Thursday, December 28, 2017

Selaksa doa untuk Rais Bumi di Usia yang ke-5 tahun

Tanggal 29 Desember 2017 menjelang. Di tengah orang-orang hiruk-pikuk dengan nuansa tahun baru 2018. Rais Bumi pun bersiap menyambut hari kelahirannya dengan penuh syukur, suka cita dan pengharapan.

***

Saya mulai menyusun tulisan ini ketika jam di sudut kanan ponsel saya menunjukkan waktu pukul 23.04 Wita. Itu berarti kurang dari satu jam lagi roda waktu akan bergulir ke perbatasan malam dan siang. Berbeda dengan malam-malam sebelumnya, biasanya waktu tengah malam seperti ini saya sudah tertidur pulas di tempat tidur. Namun, malam ini saya sengaja melewatkannya dengan kedua mata terus terjaga. Saya ingin melewatkan detik-detik peralihan hari dengan jiwa penuh kesyukuran. Sebab ketika jarum panjang jam lewat sedikit dari jarum pendek yang menunjukkan angka dua belas, di momen itu anak ketiga sekaligus putra pertama saya yang bernama Rais Bumi genap berumur lima tahun.

Sebenarnya saya ingin menjadi orang pertama yang mengucapkan selamat ulang tahun kepada dia tapi saya tidak mungkin membangunkannya dari buaian mimpi tidurnya. Sebab kalaupun dia bangun, mungkin dia belum terlalu paham maksud doa yang saya panjatkan. Baginya ucapan ulang tahun adalah hadiah yang diberikan kepadanya. Dalam bentuk mainan ataupun ajakan berlibur. Padahal umur yang bertambah merupakan salah satu hadiah paling berharga dari Empunya kehidupan.

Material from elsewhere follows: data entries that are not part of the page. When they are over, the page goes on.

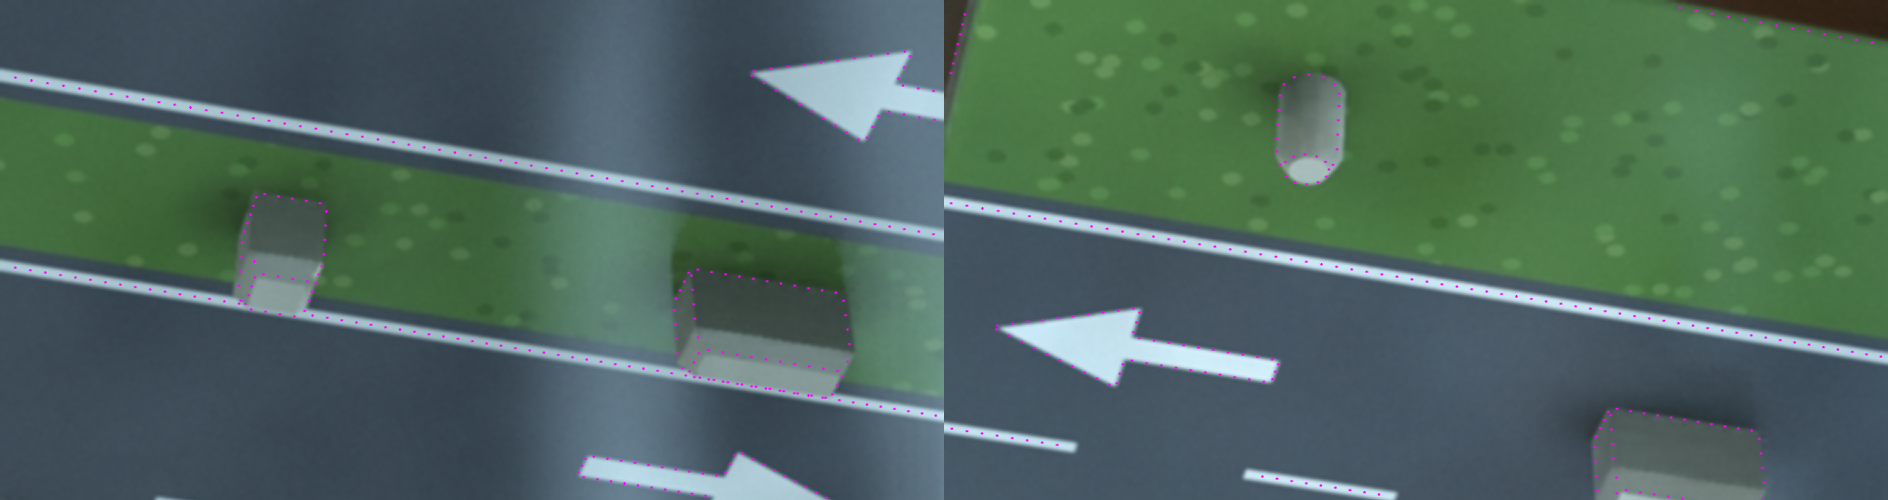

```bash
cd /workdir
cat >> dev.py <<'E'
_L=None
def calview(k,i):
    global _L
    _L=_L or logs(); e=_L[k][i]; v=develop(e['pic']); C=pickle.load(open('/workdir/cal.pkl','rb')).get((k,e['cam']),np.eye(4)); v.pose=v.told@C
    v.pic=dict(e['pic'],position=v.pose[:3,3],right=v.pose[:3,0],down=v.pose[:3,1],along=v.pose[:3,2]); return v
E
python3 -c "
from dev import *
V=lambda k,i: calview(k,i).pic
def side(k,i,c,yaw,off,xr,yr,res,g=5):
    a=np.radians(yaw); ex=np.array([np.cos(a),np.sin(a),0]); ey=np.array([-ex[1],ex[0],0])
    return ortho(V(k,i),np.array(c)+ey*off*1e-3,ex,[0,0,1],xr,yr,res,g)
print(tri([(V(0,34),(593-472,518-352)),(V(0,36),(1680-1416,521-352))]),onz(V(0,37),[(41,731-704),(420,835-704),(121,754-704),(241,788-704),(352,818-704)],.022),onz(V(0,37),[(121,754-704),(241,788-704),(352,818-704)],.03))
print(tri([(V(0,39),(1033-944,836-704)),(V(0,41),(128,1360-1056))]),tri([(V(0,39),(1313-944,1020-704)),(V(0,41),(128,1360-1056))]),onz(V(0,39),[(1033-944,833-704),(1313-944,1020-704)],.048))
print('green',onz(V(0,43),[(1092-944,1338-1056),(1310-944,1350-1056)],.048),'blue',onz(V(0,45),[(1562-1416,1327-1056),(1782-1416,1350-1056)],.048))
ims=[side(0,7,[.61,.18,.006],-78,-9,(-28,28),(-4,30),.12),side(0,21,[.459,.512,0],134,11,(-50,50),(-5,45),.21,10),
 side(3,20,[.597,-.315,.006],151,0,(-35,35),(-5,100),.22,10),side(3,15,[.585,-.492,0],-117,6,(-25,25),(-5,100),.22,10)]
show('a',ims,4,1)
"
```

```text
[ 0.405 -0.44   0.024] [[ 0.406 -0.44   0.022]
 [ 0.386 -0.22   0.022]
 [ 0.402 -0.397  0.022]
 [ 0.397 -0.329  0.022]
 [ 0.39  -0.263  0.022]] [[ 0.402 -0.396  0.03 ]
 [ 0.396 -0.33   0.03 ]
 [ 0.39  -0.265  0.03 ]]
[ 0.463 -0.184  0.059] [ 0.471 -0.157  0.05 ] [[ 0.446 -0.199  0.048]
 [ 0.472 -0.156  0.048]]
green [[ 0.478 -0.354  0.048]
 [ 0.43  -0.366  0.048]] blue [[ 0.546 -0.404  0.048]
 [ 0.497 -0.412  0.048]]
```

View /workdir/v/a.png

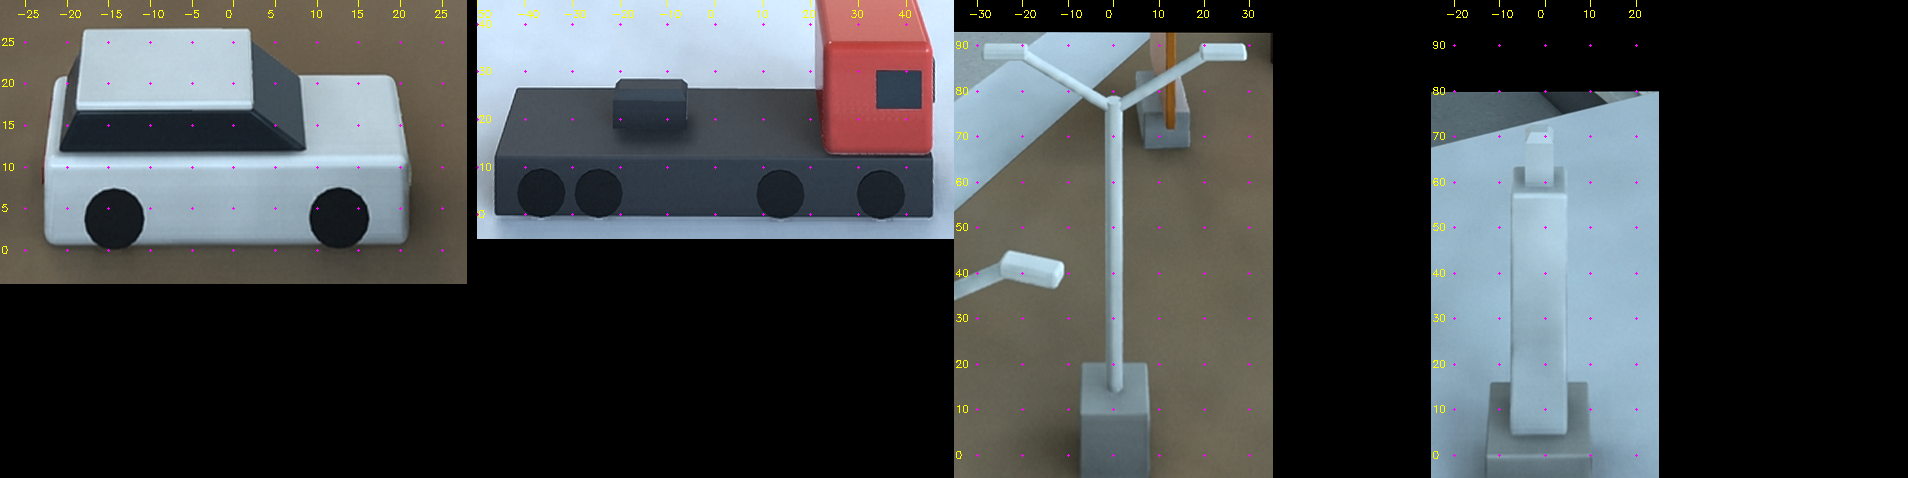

Muhammad Rais Bumi begitu nama yang saya dan ibunya pilihkan untuk dia. Nama yang mengandung selaksa doa untuk keberkahan hidupnya kelak. Nama yang harus selalu dijaga kesuciannya sepanjang hayat karena secara sengaja mencatut nama Manusia Pilihan di depan namanya. Identitas yang akan menegaskan kepada semua orang dan seluruh alam semesta apa agamanya dan siapa junjungannya.

Waktu menunjukkan jam 12 kurang empat menit. Dalam hitungan detik umur rais terus bertambah. Tidak terasa usianya kini sudah menginjak angka 5 tahun. Di sunyinya malam, seraya mengucap syukur saya ingin mengetuk pintu langit agar berkenan selalu memberkahi umur Rais Bumi. Senantiasa Melindungi dirinya dalam menapaki keras, berkelok dan terjalnya kehidupan. Semoga Rais Bumi kelak menjadi anak yang sholeh, menjadi qurrota a'yun-penyejuk jiwa- orang tuanya. Menjadi anak yang selalu diliputi keberanian dalam menegakkan panji Islam terus berkibar.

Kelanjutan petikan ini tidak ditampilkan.